Kevin: We talk about the cost of housing but we then associate that with affordability. Do you think that’s a valid argument? Is property becoming unaffordable?
Chris: It is definitely an argument, and it’s one that is a worldwide issue as well. Again, I think when you’re comparing us to other countries you have to take the exchange rate into account as well, because if the exchange rate changes 20% or 30% compared to Europe or Asia, or the U.S., we’re still earning Aussie dollars and we’re still paying the same mortgages, so whatever something is in another country, I think is absolutely irrelevant.

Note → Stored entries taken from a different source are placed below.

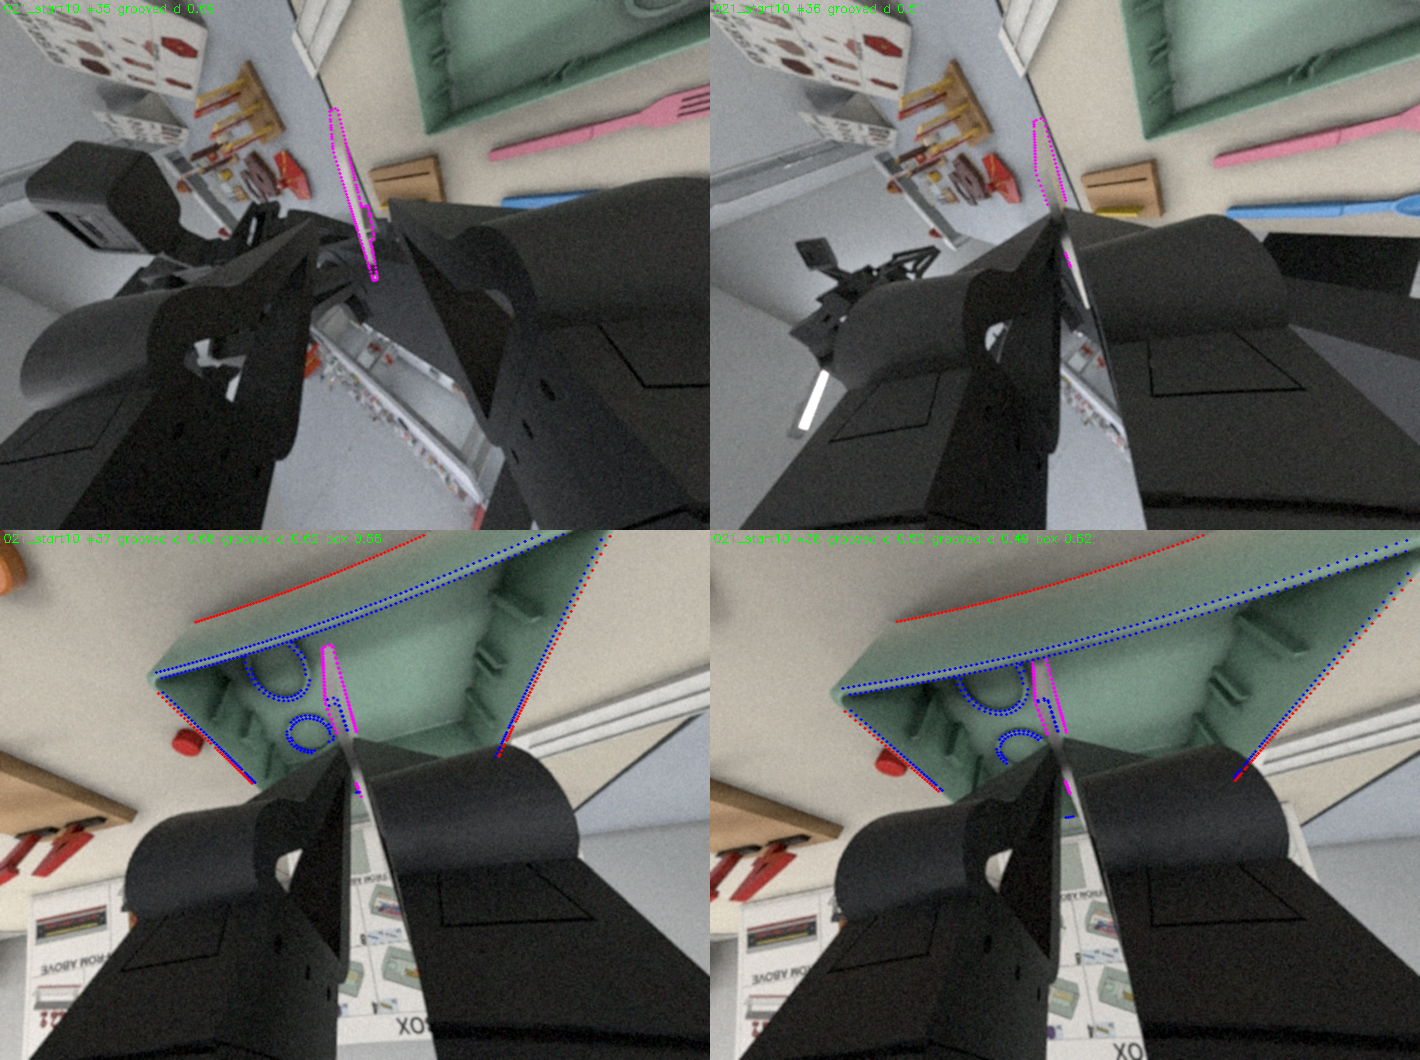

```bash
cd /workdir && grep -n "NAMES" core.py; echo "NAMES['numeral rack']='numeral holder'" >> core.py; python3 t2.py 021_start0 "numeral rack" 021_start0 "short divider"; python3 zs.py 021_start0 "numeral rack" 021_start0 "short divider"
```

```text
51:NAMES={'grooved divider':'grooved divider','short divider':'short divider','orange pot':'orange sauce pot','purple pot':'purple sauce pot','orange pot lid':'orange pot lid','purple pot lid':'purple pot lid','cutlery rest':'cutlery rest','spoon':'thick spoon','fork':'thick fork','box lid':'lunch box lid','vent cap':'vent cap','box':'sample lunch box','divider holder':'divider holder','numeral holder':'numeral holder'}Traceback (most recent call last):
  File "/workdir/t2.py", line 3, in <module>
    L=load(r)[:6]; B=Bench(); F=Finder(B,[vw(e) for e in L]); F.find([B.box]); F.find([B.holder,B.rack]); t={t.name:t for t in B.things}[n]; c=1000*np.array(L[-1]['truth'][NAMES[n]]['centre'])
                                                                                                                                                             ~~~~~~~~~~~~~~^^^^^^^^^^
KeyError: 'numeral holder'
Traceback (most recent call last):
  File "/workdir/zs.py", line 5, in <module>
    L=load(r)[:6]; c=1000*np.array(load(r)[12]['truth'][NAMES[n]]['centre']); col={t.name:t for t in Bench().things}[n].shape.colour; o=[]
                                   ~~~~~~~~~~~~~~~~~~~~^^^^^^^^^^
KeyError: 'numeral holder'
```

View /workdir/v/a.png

John Edwards from Residex – who a lot of us have followed for decades – one of the things he’s said is that affordability is a problem but the market finds a way to get around it. So, we live in smaller houses than our parents, we have two income earners, we have first-home owner grants, we have very, very low interest rates, and all of these things help for us to be able to afford the property.

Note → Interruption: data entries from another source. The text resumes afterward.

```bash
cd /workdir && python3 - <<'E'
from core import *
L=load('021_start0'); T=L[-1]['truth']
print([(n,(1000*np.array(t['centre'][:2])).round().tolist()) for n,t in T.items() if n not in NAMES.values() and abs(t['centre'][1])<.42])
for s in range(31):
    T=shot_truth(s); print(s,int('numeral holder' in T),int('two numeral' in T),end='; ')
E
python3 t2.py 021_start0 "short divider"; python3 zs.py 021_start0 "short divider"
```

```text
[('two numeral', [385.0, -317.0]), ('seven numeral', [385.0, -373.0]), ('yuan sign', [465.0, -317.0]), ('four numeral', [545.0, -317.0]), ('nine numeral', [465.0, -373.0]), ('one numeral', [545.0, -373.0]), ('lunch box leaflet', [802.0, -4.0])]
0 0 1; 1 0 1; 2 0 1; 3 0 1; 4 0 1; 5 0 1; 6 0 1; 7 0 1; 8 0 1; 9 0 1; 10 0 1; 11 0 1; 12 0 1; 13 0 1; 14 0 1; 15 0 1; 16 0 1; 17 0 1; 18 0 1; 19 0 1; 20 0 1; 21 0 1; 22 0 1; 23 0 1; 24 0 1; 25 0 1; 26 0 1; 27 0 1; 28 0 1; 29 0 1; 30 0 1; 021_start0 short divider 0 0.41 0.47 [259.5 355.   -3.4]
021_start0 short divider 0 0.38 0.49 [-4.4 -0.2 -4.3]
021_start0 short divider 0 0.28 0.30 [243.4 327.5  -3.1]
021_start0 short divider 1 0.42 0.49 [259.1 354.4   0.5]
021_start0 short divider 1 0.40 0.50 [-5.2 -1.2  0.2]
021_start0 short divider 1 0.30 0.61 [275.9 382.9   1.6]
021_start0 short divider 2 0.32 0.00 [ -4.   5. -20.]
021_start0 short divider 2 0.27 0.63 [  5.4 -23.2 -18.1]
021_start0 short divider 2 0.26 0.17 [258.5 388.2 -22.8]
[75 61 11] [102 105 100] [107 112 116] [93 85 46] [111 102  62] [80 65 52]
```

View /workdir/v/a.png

The bottom line – again, quoting him, as one of my guests on Sky News – is it comes down to supply and demand. We know areas around Australia – like the mining towns – where there’s a massive supply of properties and no one works there, and so the market’s going to crash, and it might have crashed down to 20% of the former prices, but we know that there are other places in Australia where there’s no stock, there are lots of rich, high-income, young people who are willing to work and are willing to sacrifice who can afford that and there are parents who will give the kids a 10% or 20% deposit to help them get into the market. This is the thing that the economists don’t always get, I think.
Kevin: Chris, the point you made there, that comment from John Edwards, I think is very, very worthwhile considering just for a moment and that is we do adjust over a period. I look back several decades and I’ve told this story before about how difficult it was then, but we adjusted and we did purchase.

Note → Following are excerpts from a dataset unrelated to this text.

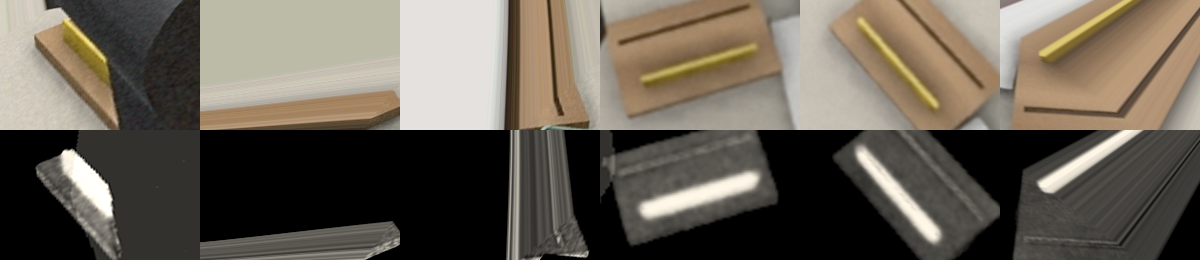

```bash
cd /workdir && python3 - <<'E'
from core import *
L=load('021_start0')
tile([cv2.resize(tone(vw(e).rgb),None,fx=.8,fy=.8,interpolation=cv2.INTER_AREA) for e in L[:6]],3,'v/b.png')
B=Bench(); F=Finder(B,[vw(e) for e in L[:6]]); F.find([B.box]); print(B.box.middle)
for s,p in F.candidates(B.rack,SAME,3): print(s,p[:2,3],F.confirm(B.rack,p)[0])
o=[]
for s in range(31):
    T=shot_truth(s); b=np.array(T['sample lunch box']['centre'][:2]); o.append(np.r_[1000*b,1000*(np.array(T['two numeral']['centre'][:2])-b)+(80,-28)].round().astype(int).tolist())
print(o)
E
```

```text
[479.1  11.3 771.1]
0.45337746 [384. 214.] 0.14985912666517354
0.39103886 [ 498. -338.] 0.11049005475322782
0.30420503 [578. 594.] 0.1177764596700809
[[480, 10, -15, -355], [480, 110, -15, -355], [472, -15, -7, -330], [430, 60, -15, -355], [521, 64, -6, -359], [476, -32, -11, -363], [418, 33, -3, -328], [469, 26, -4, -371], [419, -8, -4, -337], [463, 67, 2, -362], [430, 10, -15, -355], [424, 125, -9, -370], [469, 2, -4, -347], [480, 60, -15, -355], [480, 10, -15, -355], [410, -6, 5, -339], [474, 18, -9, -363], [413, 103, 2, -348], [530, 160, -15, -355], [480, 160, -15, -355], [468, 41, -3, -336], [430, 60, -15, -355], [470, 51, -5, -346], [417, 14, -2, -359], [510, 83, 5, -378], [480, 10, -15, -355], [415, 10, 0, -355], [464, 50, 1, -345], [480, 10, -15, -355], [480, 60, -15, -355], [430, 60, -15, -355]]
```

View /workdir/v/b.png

Do you think sometimes we just complain about a situation and try and make it better for ourselves rather than try to look for an opportunity to adapt?
Chris: I reckon 99% of the time, we complain, whinge, and moan. It’s either bashing the banks or you’re bashing the politicians or something. I recently did an article talking about my first home, which I bought at the age of 22 – so 24 years ago, so obviously a long time.
The numbers then were I earned £10,000 and I could borrow three times my income – so £30,000 – and that would get you nothing. You’d be in a horrible little pit in a horrible place in town, but I guess with being able to work out my numbers and also having parents’ support in terms of a guarantee – so not necessarily a handout but more of a guarantee to get me through the mortgage – I borrowed seven times my income to buy a place for $70,000 or $80,000 that was worth $100,000.
I negotiated well. I got 20% off, which was two years’ salary. My mortgage was massive – it was more than my income even before tax – but because I was willing to sacrifice and have two people live in the house, their rent actually paid for the whole of my mortgage.
I guess the equation then is do you want to live in your own home and own it 100% but live in a bad place, or do you want to suffer and have a couple of other people living with you but spin it and get some mates in and have a good time because then suddenly they can pay all of your mortgage?
I think it comes down to if there’s a will there’s a way. If you really want something to happen even if you have no money, no job, no nothing, there is a way. You just have to work a bit harder.
Kevin: Yes, make those sacrifices. Final question for you – I probably know your answer to this one – whether or not you can see the market continuing to rise, Chris.
Chris: In some areas, I think it will, yes. I think in a lot of areas, it won’t. With APRA, with the banks changing all the serviceability, it’s getting tougher and tougher. Even with me, I have $10 million of debt, before they used to assess me at $500,000; now they’re assessing me at $1 million. So, it hits all of us, and even though we professionals may make it look easy, it’s not.
There are some areas that are really going to be stuffed, and I think it’s the high rise developments, the brand new stuff that’s being overpriced, sold to foreigners who can’t get the loans to settle on it. I think those are the danger areas – not all brand new property but some of it.
Again, the further out areas, some are going to be good and some are going to be bad. But again, my core thing – everyone knows my strategy – which is the median-priced, blue-chip, inner-city suburbs, there’s no more stock and there are lots of queues of people with money. It’s not going to go down, I think, but the growth rate is going to go down. I think we’re still going to be in the positive growth but just not as much in the double digits as before.
Kevin: Always good talking to you, Chris Gray. Chris, of course, from Your Empire buyer’s agents.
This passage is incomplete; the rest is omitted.